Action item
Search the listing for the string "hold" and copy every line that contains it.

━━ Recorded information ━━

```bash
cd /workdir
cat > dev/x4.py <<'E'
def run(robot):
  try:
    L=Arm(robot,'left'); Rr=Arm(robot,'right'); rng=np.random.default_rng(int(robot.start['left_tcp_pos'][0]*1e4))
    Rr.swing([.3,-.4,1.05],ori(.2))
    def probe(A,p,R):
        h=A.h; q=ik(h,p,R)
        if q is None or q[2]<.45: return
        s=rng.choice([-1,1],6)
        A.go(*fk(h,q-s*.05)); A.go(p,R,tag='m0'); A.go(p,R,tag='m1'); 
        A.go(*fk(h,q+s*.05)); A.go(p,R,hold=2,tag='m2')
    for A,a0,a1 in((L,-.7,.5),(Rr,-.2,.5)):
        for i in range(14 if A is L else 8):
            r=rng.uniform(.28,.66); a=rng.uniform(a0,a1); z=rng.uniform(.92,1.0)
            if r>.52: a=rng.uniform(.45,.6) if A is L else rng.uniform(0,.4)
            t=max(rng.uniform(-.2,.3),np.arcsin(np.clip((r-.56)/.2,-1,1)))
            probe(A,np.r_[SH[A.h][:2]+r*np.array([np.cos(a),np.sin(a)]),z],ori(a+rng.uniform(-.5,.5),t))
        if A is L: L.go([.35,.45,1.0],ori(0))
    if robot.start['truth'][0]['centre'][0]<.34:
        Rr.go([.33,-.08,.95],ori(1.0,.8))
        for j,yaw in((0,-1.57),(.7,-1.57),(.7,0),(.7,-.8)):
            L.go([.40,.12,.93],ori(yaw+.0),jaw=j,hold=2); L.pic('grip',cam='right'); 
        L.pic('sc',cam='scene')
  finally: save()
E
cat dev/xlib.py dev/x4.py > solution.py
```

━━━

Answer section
        A.go(*fk(h,q+s*.05)); A.go(p,R,hold=2,tag='m2')
            L.go([.40,.12,.93],ori(yaw+.0),jaw=j,hold=2); L.pic('grip',cam='right'); 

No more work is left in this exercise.